Berjalan menitik senja yang tidak kunjung mereda. Banyak tuan dan puan yang mengembara 20 tahunnya. Bentuk sakit yang paling sakit sudah menjadi titik pemisah antara bahagia dan duka.
Aku tau bahwa bahagia tidak pernah jalan ditempat, ia seperti layaknya matahari yang terbit dan tenggelam pada masanya. Aku tau bahwa berduka tidak akan terjadi selamanya juga. Ketika tertawa dan bersedu dera adalah hakikat yang tidak pernah memisah.
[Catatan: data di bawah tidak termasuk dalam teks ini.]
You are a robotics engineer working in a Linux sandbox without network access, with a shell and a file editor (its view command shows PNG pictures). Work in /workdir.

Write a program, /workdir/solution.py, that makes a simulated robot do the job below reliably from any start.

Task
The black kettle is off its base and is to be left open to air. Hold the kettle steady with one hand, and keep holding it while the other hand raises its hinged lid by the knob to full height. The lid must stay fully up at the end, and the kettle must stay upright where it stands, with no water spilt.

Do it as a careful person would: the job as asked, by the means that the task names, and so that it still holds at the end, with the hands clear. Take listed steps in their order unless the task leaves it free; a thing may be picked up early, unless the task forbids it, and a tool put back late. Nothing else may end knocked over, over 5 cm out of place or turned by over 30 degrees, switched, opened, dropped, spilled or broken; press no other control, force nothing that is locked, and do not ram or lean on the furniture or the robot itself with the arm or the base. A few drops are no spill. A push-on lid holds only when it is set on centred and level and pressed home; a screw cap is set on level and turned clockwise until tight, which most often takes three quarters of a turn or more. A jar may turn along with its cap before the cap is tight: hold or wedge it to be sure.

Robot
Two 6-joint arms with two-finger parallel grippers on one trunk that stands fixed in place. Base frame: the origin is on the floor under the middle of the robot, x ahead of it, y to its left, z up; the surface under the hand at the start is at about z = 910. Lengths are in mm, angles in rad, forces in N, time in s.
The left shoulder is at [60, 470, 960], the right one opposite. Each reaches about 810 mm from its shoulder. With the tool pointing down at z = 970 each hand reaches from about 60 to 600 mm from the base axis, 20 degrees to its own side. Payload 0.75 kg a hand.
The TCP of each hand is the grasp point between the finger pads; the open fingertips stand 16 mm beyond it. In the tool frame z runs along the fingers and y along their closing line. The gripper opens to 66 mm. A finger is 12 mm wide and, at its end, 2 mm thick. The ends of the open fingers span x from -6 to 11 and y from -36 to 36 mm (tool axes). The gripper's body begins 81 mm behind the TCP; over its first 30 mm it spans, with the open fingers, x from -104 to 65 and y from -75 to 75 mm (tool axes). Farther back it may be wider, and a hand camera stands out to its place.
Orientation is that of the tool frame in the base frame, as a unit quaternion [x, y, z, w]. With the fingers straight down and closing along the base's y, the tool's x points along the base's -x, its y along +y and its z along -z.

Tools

Aku mengatasnamakan diriku sendiri, menyatakan menyerah kepada hidupku akhir - akhir ini. Aku yang setiap hari menyalahkan diriku sendiri sebab kerap kali gagal mengusahakan hidupku sendiri. Aku yang sendiri dan tanpa cinta ini ingin menghilang dari muka bumi yang setajam belati. Aku dan luka - luka yang selama ini tidak pernah terobati. Aku yang menyiksa diriku sendiri.
Aku yang siang tertawa terbahak-bahak dan malam yang menjadi manusia paling cengeng. Aku yang sangat lemah dan tidak pernah menjadi kuat dengan mengatasi segalanya sendiri. Dan aku yang tidak mau merepotkan siapapun dengan perasaanku.
Aku yang akan mengusahkan baik-baik saja didepan siapapun kemudian menjujurkan diriku tepat ketika aku sudah mengunci kamarku. Aku yang selalu menyanggahkan ketidak-baik-baik sajaanku ini dan juga aku yang lemah terhadap air mata.
Ternyata menjadi sok kuat juga menyakitkan yaa....
Ternyata menjadi dewasa juga tidak sebaik itu. Ada air mata yang harus dibayar, ada senyum yang selalu harus ditebarkan. Ada juga banyak hal yang tidak perlu dirasakan.
Bagaimana jika kelak aku menjadi manusia gagal nanti?